Tonight I went to Kent State’s Trumbull County campus, a satellite of the main campus which is actually in Kent, Ohio.  The Trumbull campus is a place where a lot of students in this region get a start, and tends to function, in its own way, hovering somewhere between community college and full-on university.  I began my own undergraduate studies there back in 1993, staying for a year before moving on to Youngstown State University.  It’s a place where small town-y people like myself go for a variety of reasons:  tied to the region out of inability to access resources to take them to a different university, tied to a marriage or children or a job they can’t afford to leave or don’t want to leave.  I was the sort of kid who had grown up in so small a rural community that my graduating class was around 50 people.  The prospect of going far away to school was really frightening to me, but aside from that I didn’t really have a lot of people around me that could help me figure out how to get funding to go away in the first place.  So I started my education beyond high school at this little campus.  This afternoon I went back to meet students in classes who have been reading my first novel, set of course in and around their own home places, and to give a reading.  It felt like a bit of a homecoming (as Youngstown, which I write about as a setting often, is sometimes mistakenly thought of as the place where I grew up–it’s not, it’s where I came to eventually complete college, and is my second home, really; Ami, Japan being my third after that), and I saw people I hadn’t expected to ever see again (an old schoolmate from kindergarten through senior year’s mother) and people who knew me when I was a child, though my recollection of them, like a child’s, was a bit fuzzy.  I love this sort of thing.

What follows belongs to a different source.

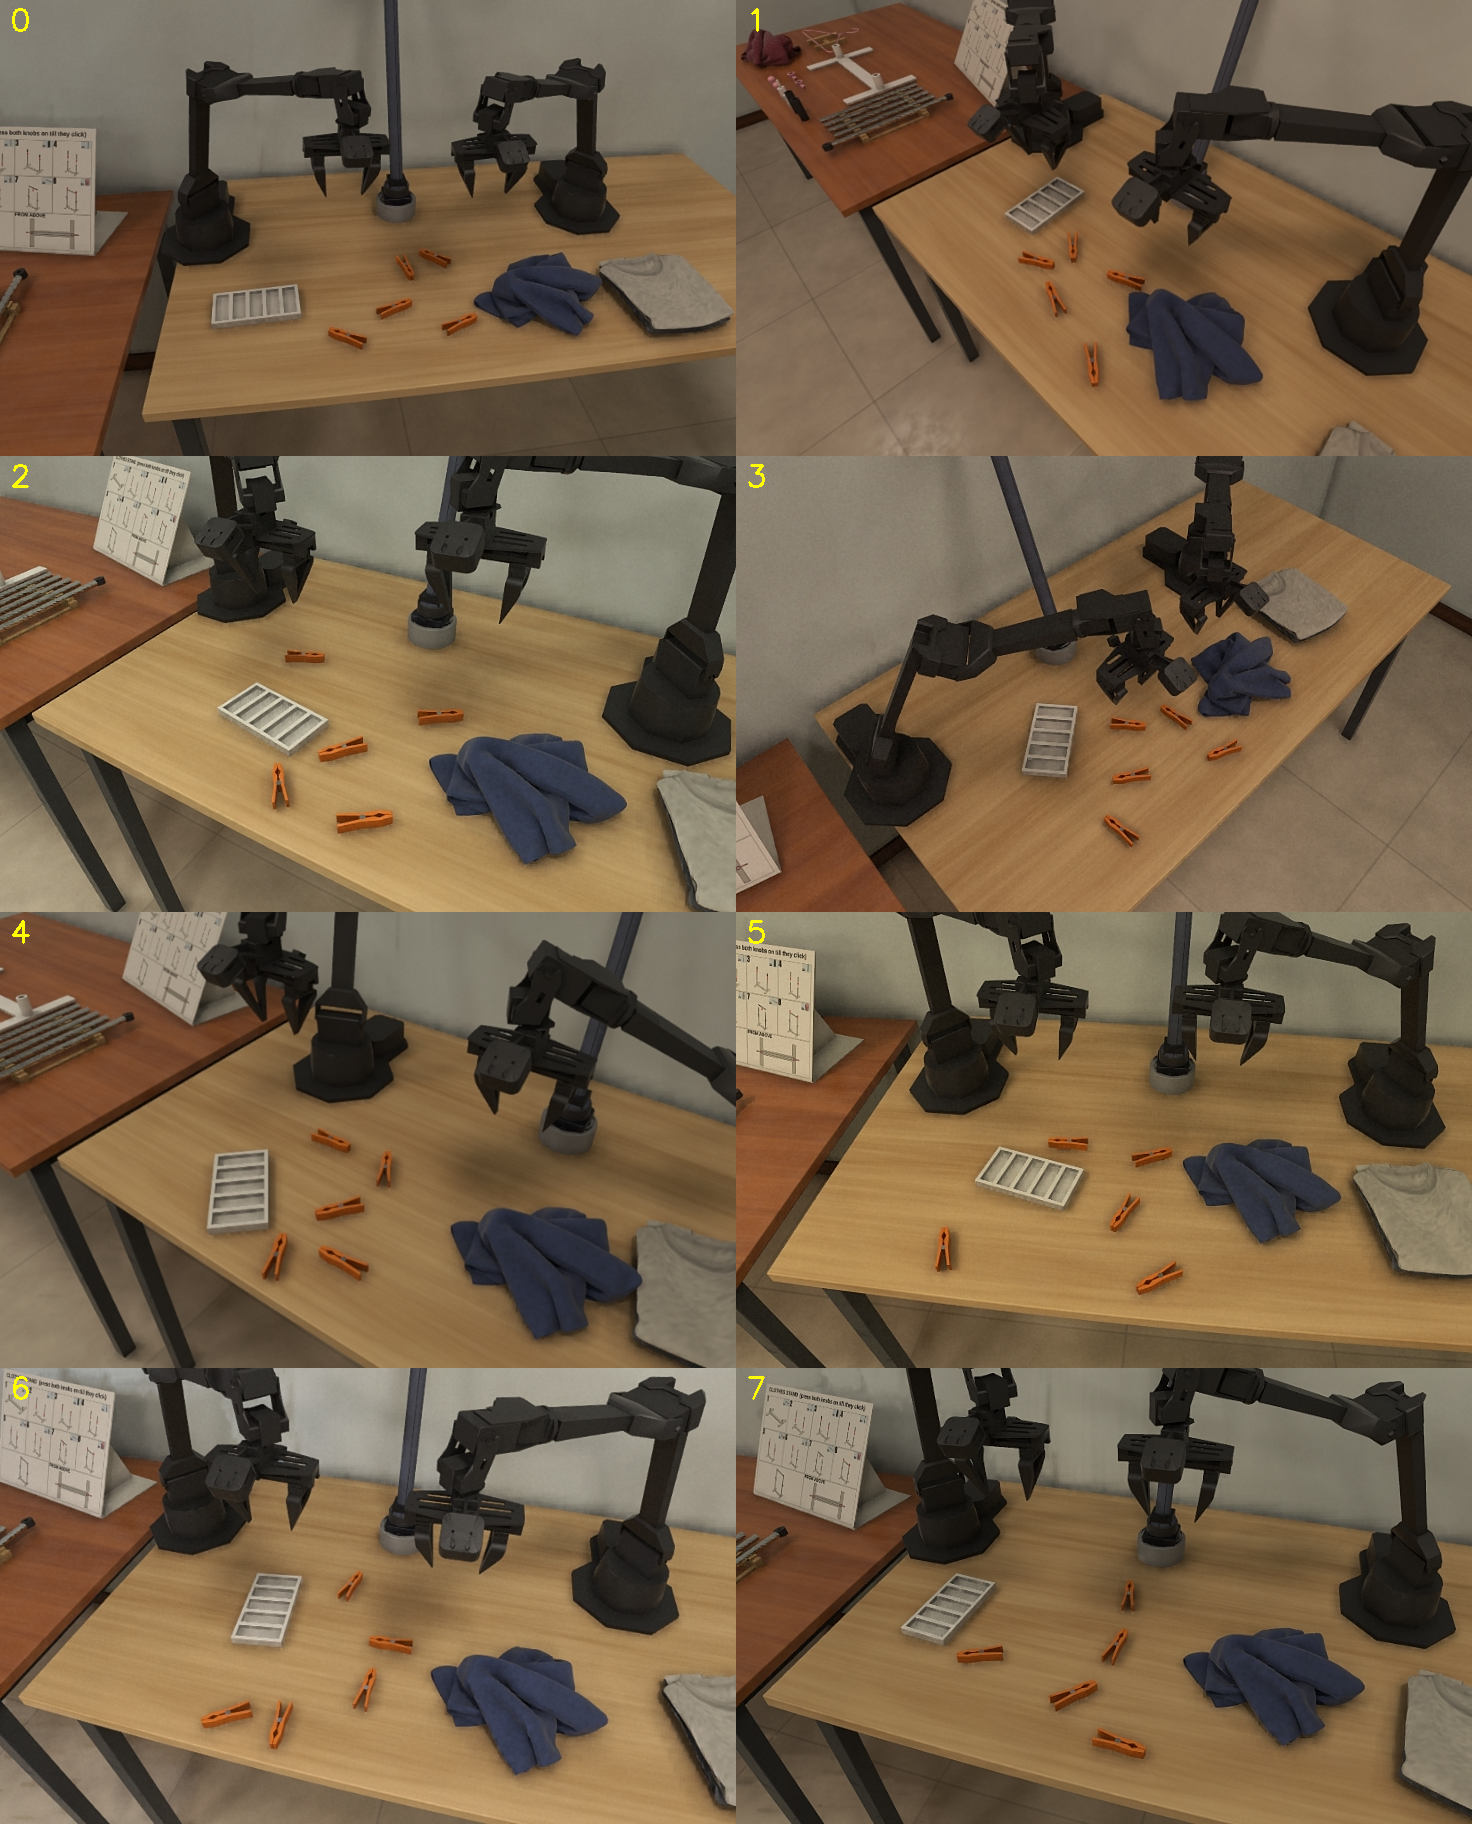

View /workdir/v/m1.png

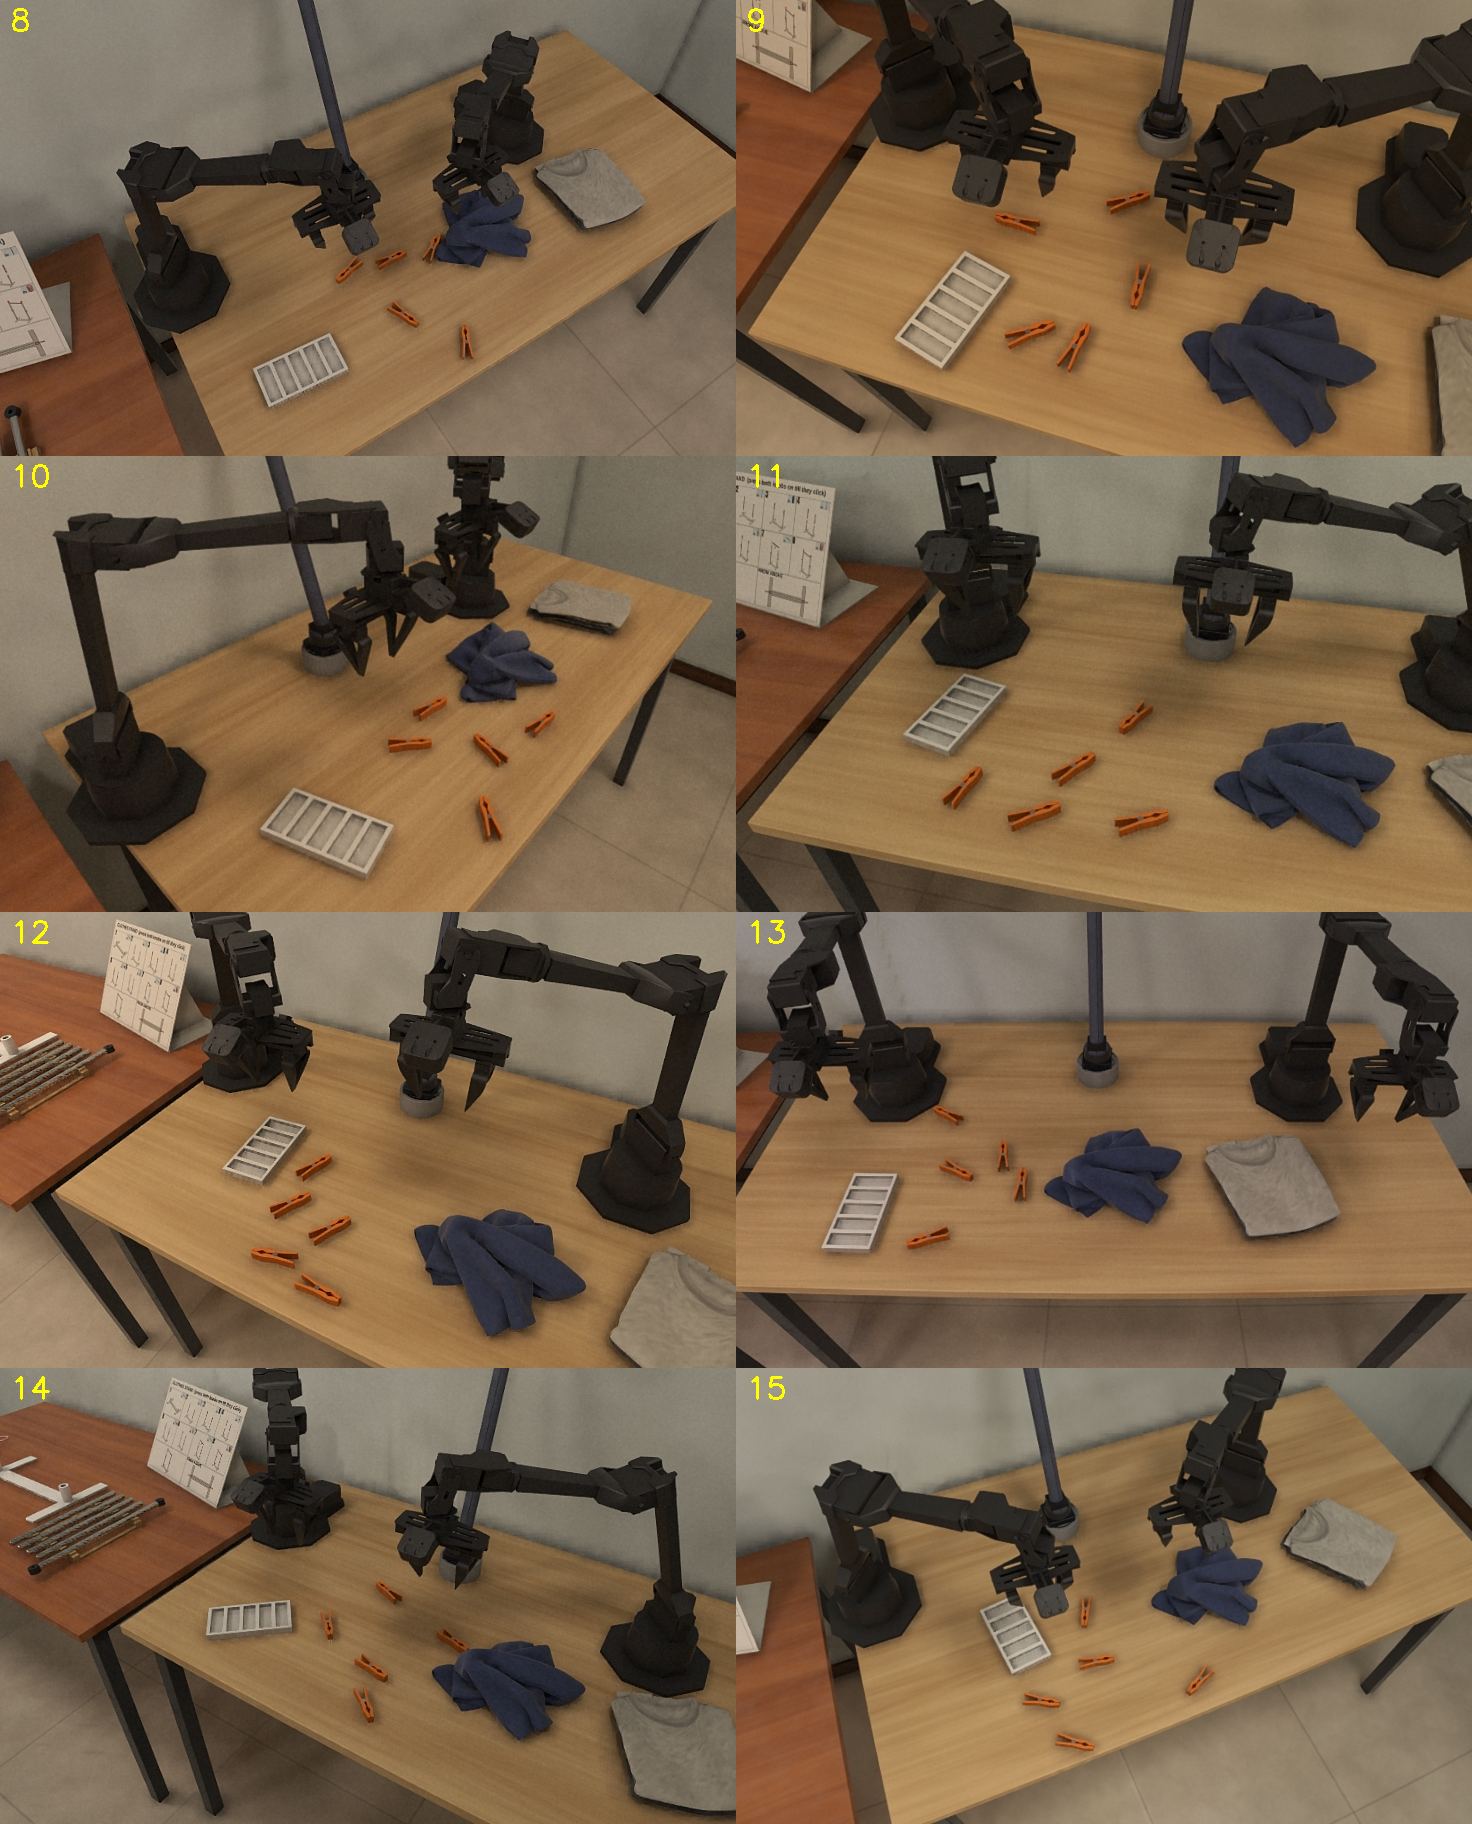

Secondly, I was asked by The James Thurber House in Columbus, Ohio to come this summer, the day after my birthday in July, to participate in a reading by New Voices in Ohio for their literary summer picnic series.  I’ve added it to my list of appearances on the site, and am incredibly excited to go and do this, even though it’s months away.

And last (or first, since I’m listing backwards) I came across the most beautiful review of The Love We Share Without Knowing at Bookspot Central, posted just today.  Here’s a clip from it:

Indeed, I don’t know if people who have grown up in the post-Cold War years have a stronger literary advocate than Christopher Barzak. Half of this is that Barzak gets it: it’s not that Barzak’s young characters are apathetic, it’s that they desire to feel strongly and truly in a time when all existing cultural systems of thought and action have been revealed as simplistic, confining, and false. Too often cultural traditions seem at war with a desire for self-awareness and self-expression, sharing and intimacy. Magic and the supernatural in Barzak’s writing become a way of articulating the disconnect between what characters are told of the world and their own intuition of its possibilities. So many of Barzak’s characters are ghosts because they are unable to instantiate themselves, unable to find anyone able to listen to what they need to say. So many of his characters are able to speak only through impulse decisions and actions that break with norms and traditions—his characters reflect a sense that the only choices that are truly ours, are our impulses: to fall in love, to leave, to remain; a lover, a nation, a life.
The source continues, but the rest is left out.